Da mesma forma, atende aos pedidos da Nestlé e demais clientes de grande
porte como as redes de supermercados de todo o País. “Quando chegamos a
Jaraguá do Sul não havia uma injetora na cidade. Hoje, são 32 fábricas
terceirizadas pela Tritec, com 200 máquinas injetando para nós, porque a
política da empresa agora é investir em moldes e fazer os terceirizados
comprarem as máquinas”, assinala Vilamill. “Se eu tenho R$ 1 milhão para
investir eu ponho tudo em molde. O meu negócio é comércio. Injeção fica
por conta dos parceiros.”
Ainda assim, a Tritec mantém algum nível de processo em produção vertical
em injeção, termoformagem e sopro (garrafas e regadores). Maurício
Vilamill conta que, recentemente, havia uma empresa em Goiás com
dificuldades. Chamou alguns de seus terceirizados e fizeram um acordo.

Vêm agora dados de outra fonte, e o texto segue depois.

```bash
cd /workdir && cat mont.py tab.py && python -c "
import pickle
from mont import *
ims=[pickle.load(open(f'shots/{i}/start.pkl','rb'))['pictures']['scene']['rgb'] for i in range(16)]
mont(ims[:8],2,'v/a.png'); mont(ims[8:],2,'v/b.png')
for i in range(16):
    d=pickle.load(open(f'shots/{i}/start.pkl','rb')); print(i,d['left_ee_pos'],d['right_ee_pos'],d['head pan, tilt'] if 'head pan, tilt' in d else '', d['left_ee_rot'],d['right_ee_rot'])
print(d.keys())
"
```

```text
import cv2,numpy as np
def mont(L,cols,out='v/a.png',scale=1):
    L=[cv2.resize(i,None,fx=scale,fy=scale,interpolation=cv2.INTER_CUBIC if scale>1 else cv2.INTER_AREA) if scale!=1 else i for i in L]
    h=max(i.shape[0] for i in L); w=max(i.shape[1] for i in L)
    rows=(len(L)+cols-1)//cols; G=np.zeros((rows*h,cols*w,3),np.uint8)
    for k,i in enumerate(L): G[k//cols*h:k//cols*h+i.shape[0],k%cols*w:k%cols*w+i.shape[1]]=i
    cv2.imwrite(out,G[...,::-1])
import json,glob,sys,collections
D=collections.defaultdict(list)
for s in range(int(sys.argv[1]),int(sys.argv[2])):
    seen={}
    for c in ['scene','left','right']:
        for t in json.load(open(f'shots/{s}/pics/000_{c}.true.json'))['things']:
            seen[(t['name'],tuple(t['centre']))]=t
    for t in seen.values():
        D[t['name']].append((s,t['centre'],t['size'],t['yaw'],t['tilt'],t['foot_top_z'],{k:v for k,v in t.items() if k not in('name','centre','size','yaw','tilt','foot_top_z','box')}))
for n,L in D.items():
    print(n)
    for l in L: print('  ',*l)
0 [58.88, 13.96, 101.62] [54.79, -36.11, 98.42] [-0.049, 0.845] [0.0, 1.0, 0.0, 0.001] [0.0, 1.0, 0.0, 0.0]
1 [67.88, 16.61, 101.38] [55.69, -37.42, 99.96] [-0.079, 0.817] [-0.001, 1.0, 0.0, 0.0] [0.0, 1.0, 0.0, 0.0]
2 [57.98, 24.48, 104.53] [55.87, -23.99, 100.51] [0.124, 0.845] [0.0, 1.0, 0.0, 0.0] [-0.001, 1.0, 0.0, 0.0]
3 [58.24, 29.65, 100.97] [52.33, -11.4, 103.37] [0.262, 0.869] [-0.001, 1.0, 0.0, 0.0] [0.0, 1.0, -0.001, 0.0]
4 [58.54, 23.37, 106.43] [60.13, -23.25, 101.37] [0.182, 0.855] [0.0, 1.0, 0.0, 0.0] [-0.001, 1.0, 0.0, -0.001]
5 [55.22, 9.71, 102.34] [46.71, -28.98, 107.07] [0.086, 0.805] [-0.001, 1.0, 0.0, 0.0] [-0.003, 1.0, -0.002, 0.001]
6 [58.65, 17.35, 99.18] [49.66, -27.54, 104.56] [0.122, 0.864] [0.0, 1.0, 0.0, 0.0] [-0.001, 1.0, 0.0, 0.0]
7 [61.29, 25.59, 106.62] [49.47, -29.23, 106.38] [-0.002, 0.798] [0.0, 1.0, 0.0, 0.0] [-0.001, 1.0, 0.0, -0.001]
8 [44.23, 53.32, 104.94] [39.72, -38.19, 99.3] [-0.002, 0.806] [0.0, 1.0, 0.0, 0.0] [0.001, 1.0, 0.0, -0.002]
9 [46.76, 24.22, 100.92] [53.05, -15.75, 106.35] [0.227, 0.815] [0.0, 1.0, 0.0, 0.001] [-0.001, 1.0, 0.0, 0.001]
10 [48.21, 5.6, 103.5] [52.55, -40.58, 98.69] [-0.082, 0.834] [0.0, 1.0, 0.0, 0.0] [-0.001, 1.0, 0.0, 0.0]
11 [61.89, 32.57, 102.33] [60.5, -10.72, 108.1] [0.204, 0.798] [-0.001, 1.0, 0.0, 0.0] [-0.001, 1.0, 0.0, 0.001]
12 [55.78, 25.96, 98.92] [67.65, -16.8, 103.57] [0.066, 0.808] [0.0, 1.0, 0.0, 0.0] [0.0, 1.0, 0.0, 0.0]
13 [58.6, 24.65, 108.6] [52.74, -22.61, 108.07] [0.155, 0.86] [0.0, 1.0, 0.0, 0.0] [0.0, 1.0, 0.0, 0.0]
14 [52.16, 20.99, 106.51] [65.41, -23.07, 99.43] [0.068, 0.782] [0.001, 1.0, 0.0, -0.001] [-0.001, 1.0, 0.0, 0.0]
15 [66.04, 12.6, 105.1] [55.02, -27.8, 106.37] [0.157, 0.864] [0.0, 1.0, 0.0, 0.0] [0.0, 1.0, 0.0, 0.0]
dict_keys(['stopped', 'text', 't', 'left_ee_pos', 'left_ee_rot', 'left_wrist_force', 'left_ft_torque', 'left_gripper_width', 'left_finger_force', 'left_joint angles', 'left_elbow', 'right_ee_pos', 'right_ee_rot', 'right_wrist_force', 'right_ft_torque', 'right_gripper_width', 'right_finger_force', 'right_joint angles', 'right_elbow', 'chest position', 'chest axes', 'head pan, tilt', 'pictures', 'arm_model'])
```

Baixaram do centro-oeste em caminhões as injetoras compradas pelos
parceiros e os moldes bancados pela Tritec. Agora a marca já está com uma
nova linha de produtos no mercado como cabides de polipropileno, presilhas
e maletas de ferramentas, além de caixas de dois e três litros para lixo.
Um outro benefício proporcionado pela Tritec foi o enquadramento da turma
da injeção no mercado formal. “Todos os nossos terceirizados trabalham com
nota”, garante Vilamill. Ele calcula que a Tritec processe hoje 600
toneladas por mês para atender às encomendas da clientela.
Blumenau precursora – Rubens Giese é o presidente do Sindicato das
Indústrias de Artefatos Plásticos e Brinquedos de Blumenau e região (Siapb).
São 19 associadas ao sindicato, mas 140 recolhem o imposto sindical.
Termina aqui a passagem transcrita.